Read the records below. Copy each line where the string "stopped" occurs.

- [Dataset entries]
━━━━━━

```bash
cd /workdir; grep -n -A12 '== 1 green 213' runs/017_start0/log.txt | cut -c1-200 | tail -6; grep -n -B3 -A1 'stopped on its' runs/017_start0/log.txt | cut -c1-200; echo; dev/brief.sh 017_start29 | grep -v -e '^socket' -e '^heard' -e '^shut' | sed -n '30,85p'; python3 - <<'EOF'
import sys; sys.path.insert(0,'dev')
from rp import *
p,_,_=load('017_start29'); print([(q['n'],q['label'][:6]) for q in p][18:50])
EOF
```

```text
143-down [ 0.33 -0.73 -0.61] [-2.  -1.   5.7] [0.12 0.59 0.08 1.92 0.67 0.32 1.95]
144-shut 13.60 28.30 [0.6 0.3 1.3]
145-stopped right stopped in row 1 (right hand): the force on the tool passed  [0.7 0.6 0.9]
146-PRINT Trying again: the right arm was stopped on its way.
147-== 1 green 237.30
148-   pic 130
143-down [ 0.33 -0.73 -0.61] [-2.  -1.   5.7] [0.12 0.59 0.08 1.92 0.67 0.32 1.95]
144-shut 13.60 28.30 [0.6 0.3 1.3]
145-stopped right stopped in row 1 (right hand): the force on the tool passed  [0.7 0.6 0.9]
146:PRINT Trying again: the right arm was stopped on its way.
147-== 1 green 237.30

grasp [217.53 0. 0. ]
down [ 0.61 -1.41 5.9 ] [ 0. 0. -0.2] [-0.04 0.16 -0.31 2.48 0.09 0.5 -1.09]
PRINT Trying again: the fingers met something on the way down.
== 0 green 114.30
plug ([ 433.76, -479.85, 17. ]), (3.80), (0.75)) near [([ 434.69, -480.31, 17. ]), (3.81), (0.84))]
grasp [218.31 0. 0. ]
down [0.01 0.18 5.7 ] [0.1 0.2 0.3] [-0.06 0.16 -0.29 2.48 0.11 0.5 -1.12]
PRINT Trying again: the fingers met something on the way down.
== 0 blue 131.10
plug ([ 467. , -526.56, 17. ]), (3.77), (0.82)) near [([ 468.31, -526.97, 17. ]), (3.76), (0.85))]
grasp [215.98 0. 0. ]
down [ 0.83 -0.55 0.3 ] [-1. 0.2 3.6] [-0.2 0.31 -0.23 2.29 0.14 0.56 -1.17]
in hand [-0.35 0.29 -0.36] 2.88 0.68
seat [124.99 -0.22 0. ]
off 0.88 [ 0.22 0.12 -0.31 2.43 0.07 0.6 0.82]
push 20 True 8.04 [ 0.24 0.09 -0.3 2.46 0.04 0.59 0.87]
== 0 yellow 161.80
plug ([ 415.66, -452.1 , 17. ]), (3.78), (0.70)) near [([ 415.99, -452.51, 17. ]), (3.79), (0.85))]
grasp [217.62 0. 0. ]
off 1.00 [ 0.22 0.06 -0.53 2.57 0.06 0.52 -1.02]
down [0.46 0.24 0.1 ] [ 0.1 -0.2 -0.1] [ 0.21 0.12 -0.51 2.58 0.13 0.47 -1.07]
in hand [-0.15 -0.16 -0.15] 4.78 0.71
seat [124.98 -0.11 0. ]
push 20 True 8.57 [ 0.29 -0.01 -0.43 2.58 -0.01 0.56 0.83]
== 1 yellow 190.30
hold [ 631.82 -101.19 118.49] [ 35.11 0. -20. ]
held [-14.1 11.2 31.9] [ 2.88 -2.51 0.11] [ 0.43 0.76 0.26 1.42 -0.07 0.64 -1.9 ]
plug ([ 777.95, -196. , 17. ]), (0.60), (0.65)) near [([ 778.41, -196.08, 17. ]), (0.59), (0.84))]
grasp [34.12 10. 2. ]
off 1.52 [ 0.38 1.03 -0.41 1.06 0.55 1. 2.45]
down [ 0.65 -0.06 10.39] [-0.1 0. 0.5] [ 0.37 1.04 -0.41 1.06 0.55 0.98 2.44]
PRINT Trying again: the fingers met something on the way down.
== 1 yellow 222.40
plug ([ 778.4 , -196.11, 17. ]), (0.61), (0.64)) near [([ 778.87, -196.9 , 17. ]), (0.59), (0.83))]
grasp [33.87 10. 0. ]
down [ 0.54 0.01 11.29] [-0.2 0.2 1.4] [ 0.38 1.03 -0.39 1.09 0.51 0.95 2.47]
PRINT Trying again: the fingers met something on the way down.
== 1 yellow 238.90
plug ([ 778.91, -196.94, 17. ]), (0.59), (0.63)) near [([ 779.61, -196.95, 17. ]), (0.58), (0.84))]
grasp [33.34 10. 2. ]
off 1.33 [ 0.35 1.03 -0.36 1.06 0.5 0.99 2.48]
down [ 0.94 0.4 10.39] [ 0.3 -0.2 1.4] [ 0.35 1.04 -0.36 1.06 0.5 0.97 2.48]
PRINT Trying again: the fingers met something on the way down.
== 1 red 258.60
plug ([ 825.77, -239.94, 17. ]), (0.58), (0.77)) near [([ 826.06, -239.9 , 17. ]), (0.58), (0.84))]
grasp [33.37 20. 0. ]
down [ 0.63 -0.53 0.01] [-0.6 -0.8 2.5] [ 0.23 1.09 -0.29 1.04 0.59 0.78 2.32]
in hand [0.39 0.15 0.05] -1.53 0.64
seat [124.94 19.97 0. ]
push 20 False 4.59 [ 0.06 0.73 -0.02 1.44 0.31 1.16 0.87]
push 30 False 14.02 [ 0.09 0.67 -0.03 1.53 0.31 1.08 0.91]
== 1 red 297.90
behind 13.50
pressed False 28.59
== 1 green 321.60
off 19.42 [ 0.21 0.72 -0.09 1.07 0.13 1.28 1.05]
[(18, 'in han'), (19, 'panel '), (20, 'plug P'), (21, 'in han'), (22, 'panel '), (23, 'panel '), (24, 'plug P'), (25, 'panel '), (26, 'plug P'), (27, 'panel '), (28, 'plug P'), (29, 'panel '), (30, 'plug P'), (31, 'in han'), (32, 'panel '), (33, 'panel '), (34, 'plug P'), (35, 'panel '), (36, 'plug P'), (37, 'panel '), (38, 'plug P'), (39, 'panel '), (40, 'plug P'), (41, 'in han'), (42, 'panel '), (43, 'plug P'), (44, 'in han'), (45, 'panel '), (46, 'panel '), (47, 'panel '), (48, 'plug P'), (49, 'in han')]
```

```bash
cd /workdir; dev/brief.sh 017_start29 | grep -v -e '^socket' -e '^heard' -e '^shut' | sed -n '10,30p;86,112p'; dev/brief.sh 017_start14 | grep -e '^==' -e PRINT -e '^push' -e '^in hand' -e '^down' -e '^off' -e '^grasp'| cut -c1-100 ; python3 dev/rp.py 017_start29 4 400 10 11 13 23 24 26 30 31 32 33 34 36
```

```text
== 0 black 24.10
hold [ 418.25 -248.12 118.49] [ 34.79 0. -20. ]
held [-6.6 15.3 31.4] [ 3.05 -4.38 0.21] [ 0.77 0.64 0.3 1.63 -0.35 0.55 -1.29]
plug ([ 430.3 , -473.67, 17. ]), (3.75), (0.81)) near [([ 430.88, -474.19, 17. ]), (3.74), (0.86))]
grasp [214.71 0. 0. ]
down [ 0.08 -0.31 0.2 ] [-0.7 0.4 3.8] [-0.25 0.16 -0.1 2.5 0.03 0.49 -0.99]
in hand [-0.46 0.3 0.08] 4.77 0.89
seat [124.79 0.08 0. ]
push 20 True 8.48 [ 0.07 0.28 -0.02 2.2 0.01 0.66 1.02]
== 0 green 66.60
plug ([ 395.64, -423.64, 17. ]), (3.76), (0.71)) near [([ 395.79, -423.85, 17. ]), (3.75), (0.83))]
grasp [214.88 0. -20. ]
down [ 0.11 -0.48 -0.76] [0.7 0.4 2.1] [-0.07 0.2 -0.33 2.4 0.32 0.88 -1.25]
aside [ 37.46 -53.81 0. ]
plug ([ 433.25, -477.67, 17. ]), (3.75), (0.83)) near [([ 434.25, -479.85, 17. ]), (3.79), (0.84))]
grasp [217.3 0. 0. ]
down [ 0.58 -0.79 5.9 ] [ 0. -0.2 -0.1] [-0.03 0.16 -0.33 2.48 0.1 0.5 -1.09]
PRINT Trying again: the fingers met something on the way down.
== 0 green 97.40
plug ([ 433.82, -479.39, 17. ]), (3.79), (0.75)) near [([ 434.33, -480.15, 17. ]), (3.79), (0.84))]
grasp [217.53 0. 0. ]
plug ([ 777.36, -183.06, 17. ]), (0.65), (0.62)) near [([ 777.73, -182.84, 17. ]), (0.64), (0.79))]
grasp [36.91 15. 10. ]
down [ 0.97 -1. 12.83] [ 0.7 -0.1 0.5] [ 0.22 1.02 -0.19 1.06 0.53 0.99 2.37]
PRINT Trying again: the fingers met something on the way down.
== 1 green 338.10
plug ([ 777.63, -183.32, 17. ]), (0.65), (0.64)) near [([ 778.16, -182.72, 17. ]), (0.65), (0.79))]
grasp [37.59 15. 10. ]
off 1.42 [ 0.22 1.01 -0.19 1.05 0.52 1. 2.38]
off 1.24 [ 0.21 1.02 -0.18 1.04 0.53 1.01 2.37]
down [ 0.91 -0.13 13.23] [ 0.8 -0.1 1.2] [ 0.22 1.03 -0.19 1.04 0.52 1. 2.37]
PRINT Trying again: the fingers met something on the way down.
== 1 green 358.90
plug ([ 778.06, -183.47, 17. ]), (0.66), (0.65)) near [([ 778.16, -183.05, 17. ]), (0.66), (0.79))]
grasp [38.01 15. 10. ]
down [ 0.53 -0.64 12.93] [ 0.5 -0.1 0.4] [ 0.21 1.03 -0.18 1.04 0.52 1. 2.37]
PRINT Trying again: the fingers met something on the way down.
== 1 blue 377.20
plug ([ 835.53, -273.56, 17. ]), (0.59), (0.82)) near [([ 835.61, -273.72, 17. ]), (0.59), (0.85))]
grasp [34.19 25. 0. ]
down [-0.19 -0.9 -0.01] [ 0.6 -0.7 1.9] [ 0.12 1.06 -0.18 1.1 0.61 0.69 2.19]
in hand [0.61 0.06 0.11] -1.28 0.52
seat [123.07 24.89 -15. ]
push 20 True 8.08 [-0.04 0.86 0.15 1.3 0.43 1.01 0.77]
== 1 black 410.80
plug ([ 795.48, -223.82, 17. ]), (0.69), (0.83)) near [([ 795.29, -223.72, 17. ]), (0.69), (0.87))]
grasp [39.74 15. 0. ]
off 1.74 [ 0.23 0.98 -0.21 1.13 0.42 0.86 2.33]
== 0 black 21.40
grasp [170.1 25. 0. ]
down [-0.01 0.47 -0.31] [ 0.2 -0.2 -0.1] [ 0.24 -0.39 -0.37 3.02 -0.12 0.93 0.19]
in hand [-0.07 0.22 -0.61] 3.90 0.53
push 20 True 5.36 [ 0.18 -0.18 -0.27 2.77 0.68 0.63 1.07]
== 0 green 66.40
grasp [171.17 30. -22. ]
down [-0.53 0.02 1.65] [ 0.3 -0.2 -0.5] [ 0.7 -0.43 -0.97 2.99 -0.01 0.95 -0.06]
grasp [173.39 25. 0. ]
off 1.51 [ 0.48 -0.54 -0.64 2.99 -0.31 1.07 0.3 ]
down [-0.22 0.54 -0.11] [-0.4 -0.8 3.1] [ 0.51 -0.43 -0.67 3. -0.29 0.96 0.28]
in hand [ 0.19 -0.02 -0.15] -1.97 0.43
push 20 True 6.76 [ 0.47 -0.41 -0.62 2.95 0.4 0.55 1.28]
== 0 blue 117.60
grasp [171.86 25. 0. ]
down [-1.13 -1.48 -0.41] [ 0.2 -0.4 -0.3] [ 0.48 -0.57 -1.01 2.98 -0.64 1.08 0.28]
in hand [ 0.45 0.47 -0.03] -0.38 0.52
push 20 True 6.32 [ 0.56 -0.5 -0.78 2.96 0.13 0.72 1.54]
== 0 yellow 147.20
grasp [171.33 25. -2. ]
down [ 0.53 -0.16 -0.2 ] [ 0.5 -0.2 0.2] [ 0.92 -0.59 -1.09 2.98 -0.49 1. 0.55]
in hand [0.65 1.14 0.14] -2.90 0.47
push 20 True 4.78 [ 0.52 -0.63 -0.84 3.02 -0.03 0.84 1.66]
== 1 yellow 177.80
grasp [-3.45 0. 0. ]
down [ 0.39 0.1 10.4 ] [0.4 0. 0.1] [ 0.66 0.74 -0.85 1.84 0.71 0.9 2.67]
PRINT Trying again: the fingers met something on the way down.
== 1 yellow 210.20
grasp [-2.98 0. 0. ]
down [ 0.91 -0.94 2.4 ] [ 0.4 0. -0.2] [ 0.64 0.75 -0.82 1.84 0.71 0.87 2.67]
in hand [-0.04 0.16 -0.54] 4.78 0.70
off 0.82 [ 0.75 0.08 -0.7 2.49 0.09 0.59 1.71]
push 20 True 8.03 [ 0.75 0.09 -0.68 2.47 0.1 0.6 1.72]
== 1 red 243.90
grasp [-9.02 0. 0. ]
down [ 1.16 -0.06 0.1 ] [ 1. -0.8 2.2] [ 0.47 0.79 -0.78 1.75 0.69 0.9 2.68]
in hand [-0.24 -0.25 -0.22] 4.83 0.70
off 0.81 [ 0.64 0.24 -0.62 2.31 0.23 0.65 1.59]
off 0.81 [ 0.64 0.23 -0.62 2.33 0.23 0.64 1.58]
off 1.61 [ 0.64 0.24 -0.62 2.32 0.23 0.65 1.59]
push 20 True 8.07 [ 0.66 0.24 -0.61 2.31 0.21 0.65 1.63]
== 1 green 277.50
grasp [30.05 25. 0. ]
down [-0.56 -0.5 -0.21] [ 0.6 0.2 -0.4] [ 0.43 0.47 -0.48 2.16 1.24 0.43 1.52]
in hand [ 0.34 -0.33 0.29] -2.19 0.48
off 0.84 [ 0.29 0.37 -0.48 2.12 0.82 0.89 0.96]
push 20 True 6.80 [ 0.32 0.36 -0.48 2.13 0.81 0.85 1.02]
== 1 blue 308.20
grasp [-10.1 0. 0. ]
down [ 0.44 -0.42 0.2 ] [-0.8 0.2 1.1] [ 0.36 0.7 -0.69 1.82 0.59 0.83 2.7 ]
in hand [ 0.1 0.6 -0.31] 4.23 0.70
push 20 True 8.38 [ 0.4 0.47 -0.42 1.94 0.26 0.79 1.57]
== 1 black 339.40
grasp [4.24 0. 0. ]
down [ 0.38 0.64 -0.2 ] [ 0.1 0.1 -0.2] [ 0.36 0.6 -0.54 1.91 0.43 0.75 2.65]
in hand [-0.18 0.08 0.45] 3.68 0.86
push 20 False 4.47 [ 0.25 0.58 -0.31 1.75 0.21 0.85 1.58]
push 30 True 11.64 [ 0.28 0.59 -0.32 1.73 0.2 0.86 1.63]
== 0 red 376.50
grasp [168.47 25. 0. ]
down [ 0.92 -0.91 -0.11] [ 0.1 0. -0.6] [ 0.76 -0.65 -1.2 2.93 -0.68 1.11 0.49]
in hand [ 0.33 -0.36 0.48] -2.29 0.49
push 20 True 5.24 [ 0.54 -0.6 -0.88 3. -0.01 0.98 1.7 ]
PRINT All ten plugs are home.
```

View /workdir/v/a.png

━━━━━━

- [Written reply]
cd /workdir; grep -n -A12 '== 1 green 213' runs/017_start0/log.txt | cut -c1-200 | tail -6; grep -n -B3 -A1 'stopped on its' runs/017_start0/log.txt | cut -c1-200; echo; dev/brief.sh 017_start29 | grep -v -e '^socket' -e '^heard' -e '^shut' | sed -n '30,85p'; python3 - <<'EOF'
145-stopped right stopped in row 1 (right hand): the force on the tool passed  [0.7 0.6 0.9]
146-PRINT Trying again: the right arm was stopped on its way.
145-stopped right stopped in row 1 (right hand): the force on the tool passed  [0.7 0.6 0.9]
146:PRINT Trying again: the right arm was stopped on its way.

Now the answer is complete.